With PPC we can run powerup/warpup software, implementing arm is boring.

[psxphill]

The Superscaler 68060 averages better than 1 instruction per cycle. A good assembler programmer should be able to average about 2 instructions per cycle in some code. This means that the 68060 is able to decode in parallel with variable length instructions.

68060 can despatch two instructions at the same time, I don't think it decodes them at the same time.
 
"The superscalar micro-architecture actually consists of two distinct
parts: a four-stage instruction fetch pipeline (IFP) responsible for
accessing the instruction stream and dual four-stage operand execution
pipelines (OEPs) which perform the actual instruction execution. These
pipeline structures operate in an independent manner with a FIFO instruction
buffer providing the decoupling mechanism."
 
I don't believe it can sustain 2 instructions per cycle for long before the fetch pipeline runs dry & that is if you can even find worthwhile work to do in instructions that can run in parallel.
 

The ARM CPU on the FPGA Replay is most likely busy serving the FPGA with disc emulation and doesn't have the code space to do much else. The transfer capacity to the FPGA may also be a serious bottleneck.

Even so, the ARM is a SOC. If you want to use it for emulation then you'd need to be able to configure it's memory map. Maybe you could do it with MMU tricks, but it's not really in the spirit of the FPGA arcade.

[psxphill]

Which will cause incompatabilities..

Yeah, any design that allows you to write software that won't run on a real amiga is very bad thing. Anyone who wants something new would find a PC more suitable, you could even run AROS on it.

[psxphill]

You said "any design that allows you to write software that won't run on a real amiga is very bad thing."
 
This means PCs are bad because its a design "that allows you to write software that won't run on a real amiga"
 
Then you tell ppl to buy a PC.
 
You are not making any sense.

I'm glad you admitted that you don't understand my point. It proves beyond any doubt just what I've been dealing with.
 
I'd explain it, but you either couldn't understand or you are trolling.
 

The M68060 dispatches, decodes, executes, completes and writes the results of 2 instructions at the same time.

It's pipelined, while it can dispatch an instruction in 1 clock cycle and execute an instruction in 1 clock cycle. They aren't the same instruction that it's doing, you don't notice that from the point of view of the program until you get a mis-predicted branch.

[psxphill]

In any case: "Reserved" means "Reserved so we can use them".

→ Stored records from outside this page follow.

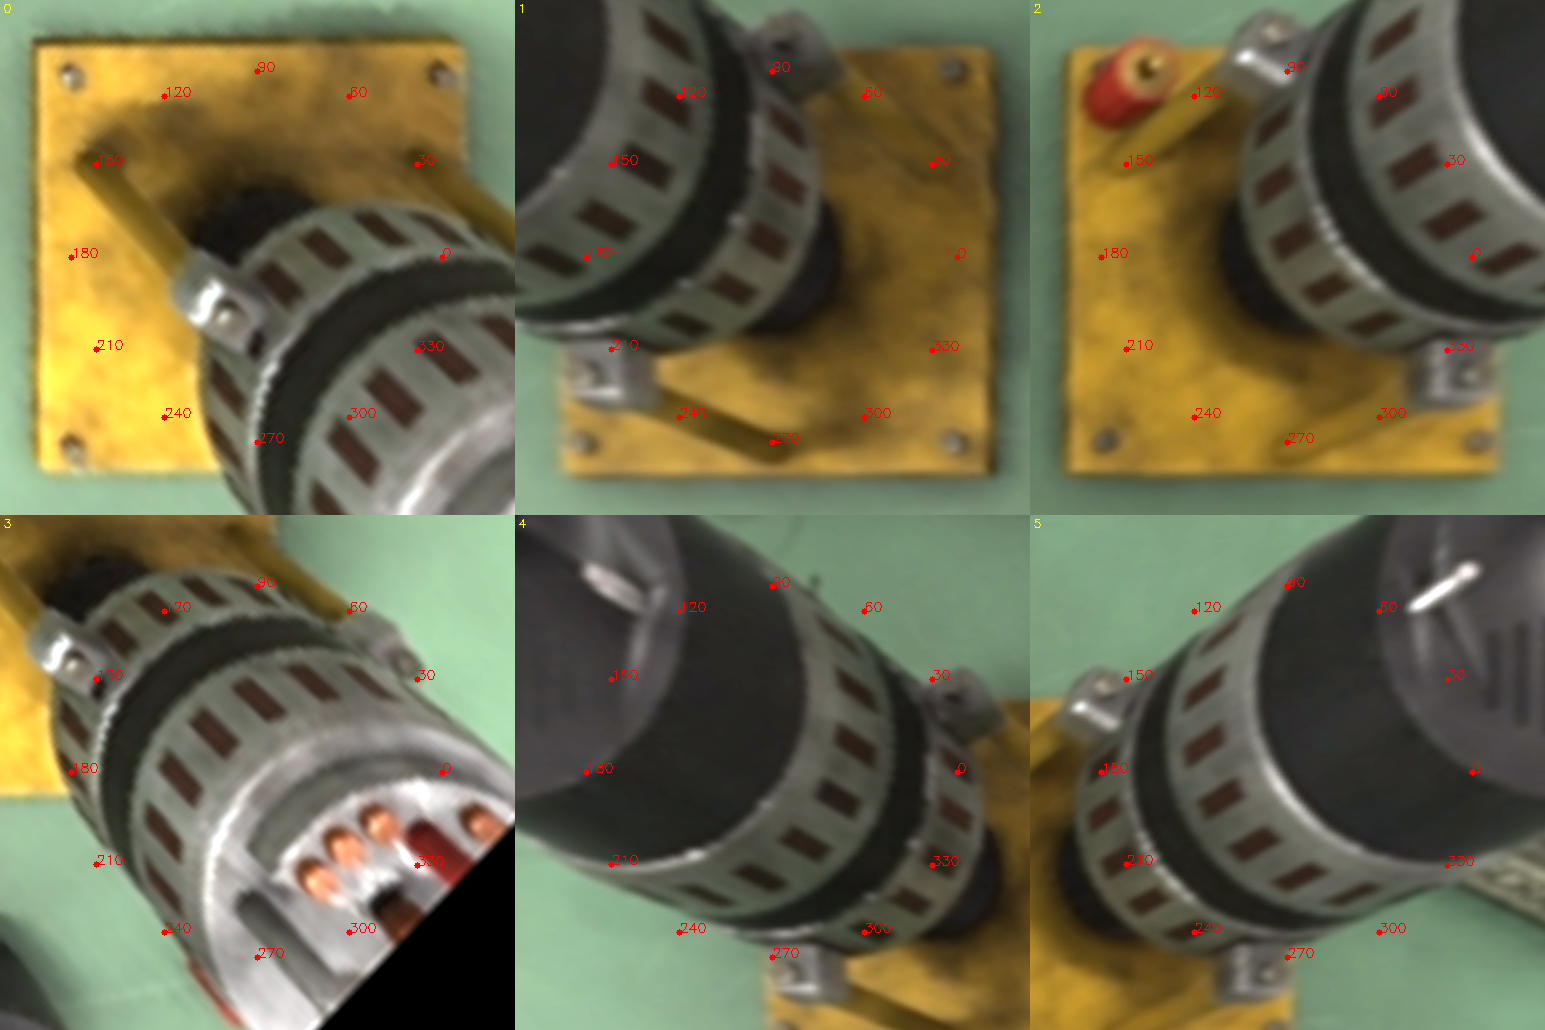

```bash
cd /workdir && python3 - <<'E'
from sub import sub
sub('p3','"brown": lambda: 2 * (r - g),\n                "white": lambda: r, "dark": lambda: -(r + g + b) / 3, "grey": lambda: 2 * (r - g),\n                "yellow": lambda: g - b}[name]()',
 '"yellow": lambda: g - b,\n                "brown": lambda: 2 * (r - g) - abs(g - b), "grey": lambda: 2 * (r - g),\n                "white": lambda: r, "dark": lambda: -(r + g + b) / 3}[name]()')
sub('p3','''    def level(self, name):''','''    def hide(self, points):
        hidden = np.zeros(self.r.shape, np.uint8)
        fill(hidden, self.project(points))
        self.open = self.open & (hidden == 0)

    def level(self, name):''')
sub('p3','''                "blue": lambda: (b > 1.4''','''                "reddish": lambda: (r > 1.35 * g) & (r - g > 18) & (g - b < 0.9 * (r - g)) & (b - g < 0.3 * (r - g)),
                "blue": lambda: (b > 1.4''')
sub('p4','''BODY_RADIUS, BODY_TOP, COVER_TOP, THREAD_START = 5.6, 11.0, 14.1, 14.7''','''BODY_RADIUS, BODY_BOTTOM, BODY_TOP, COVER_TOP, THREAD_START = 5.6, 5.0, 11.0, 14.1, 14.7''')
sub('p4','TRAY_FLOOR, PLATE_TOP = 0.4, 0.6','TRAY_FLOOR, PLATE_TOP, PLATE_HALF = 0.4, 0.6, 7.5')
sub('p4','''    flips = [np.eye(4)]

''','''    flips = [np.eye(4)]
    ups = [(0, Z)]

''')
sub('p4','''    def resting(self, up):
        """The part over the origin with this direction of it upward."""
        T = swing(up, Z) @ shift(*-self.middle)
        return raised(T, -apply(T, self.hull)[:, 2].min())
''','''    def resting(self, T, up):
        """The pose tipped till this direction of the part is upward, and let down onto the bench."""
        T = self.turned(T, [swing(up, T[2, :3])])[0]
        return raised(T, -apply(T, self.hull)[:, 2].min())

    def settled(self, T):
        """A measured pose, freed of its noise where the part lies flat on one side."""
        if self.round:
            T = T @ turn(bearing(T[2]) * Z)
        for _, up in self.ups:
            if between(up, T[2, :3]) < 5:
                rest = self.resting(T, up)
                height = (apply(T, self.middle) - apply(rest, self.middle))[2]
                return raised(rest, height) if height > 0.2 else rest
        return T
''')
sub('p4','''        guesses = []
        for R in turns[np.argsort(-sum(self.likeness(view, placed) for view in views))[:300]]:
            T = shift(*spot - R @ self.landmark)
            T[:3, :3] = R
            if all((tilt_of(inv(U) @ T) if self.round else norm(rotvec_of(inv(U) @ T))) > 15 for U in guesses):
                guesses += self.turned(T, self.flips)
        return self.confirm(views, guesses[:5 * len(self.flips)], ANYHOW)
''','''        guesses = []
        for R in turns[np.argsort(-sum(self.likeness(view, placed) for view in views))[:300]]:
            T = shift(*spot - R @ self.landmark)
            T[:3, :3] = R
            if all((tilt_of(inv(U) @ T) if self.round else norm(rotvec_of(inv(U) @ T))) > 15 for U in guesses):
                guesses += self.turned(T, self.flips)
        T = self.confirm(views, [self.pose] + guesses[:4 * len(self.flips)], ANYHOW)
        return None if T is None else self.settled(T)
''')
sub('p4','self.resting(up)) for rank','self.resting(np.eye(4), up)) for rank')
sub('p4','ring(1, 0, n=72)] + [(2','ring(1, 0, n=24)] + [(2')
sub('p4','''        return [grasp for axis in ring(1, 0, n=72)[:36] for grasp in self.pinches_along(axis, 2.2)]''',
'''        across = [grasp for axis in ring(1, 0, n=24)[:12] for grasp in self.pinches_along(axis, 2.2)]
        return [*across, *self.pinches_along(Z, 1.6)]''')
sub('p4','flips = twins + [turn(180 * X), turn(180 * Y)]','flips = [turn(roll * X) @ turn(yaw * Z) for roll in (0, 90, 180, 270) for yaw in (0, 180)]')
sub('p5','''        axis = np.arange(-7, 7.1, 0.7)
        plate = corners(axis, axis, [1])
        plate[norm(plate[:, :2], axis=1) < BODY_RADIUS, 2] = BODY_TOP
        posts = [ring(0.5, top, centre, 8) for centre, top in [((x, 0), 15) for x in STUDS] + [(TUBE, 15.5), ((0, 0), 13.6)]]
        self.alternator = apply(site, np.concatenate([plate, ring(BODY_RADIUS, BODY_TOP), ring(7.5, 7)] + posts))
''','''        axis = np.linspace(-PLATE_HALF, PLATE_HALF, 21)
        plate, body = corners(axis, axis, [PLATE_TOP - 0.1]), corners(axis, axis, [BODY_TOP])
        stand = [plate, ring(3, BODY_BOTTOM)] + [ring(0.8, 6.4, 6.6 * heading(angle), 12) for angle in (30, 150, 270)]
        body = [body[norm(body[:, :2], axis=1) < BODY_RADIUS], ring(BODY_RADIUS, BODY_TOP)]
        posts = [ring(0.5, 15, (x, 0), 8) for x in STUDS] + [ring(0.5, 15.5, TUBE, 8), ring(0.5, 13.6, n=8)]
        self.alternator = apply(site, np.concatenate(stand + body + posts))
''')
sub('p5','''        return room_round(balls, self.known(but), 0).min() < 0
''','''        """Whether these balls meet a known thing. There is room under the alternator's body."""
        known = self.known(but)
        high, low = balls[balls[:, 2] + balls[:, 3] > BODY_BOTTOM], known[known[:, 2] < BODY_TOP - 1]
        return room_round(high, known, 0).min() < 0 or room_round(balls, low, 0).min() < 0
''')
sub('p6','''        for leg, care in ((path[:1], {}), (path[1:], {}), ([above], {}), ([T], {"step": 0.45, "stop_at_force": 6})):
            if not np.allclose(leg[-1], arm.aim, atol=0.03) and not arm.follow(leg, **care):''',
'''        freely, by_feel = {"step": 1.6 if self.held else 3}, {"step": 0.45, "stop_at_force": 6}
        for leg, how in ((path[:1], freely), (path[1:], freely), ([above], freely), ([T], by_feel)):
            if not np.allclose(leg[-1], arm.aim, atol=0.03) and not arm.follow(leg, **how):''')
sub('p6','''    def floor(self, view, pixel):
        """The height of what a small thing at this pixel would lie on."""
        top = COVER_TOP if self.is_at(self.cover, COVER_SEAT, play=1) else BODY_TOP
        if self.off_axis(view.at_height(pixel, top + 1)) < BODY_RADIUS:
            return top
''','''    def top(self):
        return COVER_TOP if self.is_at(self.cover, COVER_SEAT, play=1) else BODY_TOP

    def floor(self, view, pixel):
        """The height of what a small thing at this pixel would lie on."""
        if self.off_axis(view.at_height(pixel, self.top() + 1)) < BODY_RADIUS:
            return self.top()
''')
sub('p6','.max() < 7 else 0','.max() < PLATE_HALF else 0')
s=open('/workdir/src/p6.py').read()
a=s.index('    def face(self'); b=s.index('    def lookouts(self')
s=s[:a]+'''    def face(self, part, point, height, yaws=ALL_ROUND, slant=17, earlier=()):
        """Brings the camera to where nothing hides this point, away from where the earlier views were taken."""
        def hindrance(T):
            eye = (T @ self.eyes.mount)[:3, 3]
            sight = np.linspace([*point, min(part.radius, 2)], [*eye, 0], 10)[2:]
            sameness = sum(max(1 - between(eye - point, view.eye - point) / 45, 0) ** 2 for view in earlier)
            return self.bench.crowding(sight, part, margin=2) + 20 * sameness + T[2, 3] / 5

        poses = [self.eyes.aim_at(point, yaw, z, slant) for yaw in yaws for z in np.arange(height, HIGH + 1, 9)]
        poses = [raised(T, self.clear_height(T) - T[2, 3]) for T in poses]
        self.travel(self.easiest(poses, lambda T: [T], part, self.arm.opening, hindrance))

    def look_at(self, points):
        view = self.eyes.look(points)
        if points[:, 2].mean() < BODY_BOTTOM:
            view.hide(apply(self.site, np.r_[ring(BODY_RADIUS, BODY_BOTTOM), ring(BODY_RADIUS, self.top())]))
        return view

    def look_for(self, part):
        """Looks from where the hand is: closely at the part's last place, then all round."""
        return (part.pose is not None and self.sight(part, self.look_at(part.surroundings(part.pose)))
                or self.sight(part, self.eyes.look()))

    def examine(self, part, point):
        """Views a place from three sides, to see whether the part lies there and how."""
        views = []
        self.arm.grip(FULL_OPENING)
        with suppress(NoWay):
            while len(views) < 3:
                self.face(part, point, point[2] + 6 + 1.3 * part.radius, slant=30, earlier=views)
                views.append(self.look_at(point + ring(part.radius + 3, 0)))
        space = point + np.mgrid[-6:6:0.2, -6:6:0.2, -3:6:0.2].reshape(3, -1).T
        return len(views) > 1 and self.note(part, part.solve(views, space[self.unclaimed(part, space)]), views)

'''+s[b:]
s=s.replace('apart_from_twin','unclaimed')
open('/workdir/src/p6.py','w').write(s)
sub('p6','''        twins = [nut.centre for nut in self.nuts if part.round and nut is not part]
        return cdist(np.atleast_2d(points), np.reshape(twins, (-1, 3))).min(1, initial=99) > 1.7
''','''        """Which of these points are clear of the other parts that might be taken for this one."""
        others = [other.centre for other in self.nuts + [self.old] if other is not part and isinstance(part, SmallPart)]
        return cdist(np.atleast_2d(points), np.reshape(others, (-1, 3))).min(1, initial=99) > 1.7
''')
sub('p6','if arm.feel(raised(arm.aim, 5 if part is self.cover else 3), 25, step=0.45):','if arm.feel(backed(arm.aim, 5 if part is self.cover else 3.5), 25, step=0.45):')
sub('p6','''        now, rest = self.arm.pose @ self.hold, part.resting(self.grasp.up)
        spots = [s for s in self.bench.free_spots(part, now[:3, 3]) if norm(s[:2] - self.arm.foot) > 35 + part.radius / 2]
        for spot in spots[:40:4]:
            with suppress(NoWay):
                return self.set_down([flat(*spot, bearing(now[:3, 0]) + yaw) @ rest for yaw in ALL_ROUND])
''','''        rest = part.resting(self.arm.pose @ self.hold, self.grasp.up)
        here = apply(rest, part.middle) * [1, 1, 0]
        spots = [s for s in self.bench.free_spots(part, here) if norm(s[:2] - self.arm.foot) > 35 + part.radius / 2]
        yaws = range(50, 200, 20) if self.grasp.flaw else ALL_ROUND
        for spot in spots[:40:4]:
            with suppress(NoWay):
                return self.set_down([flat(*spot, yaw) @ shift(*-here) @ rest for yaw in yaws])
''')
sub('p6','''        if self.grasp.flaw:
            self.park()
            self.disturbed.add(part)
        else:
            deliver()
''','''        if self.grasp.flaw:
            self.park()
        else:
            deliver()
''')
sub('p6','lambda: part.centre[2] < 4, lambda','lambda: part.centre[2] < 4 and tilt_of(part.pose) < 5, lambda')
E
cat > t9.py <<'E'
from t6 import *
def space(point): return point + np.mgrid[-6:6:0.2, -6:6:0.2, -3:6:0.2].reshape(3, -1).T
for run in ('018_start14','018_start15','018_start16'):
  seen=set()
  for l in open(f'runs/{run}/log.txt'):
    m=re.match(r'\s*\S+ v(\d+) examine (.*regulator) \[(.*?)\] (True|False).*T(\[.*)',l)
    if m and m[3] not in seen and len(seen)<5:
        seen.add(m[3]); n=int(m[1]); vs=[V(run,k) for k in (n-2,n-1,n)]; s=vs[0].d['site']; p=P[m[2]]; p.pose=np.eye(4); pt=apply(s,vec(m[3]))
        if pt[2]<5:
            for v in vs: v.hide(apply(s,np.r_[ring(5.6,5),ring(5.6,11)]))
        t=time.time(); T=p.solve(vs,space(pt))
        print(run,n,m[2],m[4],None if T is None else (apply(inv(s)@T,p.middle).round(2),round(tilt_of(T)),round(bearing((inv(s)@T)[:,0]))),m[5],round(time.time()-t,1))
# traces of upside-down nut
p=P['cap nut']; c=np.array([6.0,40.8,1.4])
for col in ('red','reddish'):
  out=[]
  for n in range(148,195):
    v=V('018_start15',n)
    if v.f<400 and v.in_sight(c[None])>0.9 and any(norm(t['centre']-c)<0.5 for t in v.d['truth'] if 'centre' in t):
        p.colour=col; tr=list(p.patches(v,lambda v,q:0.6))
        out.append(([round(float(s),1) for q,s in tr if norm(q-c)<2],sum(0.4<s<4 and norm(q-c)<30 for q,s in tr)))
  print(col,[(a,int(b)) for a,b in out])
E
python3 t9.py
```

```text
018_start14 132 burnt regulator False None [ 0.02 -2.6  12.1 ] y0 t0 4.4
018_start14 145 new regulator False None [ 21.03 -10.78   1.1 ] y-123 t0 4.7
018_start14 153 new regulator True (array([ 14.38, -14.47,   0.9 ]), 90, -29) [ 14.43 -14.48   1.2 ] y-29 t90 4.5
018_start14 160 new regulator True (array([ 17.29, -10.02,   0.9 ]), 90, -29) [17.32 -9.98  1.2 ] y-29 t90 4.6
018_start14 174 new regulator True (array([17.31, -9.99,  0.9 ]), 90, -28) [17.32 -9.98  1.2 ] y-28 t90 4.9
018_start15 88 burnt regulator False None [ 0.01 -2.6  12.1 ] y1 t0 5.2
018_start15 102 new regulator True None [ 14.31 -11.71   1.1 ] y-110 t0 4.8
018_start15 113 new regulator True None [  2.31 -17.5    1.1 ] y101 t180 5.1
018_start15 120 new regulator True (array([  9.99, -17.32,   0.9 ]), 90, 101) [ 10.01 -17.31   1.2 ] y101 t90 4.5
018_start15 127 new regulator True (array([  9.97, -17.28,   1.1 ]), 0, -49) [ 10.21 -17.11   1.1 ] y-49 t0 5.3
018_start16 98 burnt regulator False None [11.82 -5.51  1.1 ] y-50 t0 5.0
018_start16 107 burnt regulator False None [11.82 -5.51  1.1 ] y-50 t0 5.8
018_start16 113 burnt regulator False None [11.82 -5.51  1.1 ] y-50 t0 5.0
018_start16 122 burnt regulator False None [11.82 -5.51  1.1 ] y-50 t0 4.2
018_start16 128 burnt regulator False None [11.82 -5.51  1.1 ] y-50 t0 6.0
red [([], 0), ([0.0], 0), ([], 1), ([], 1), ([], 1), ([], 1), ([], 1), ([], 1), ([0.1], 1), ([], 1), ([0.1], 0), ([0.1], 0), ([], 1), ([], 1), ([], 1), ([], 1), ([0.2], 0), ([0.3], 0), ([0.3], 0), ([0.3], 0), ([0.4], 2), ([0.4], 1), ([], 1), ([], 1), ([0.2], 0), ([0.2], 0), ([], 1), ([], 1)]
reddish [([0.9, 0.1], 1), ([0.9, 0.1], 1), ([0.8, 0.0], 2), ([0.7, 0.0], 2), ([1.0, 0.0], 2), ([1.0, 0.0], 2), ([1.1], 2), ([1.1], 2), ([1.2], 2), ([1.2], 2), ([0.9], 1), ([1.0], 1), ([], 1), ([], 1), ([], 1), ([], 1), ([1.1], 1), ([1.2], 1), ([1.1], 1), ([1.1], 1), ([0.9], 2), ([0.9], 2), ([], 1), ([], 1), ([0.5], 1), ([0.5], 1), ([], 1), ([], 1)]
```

No, reserved means you can't use them. Especially for ones that raise invalid instruction exceptions that programs trap. There is software that uses the reserved line-a exceptions for example.
 
http://forums.sonicretro.org/index.php?showtopic=24409
 
If you don't care about compatibility then go ahead and add instructions that will make it not work properly, but then why do you want 680x0?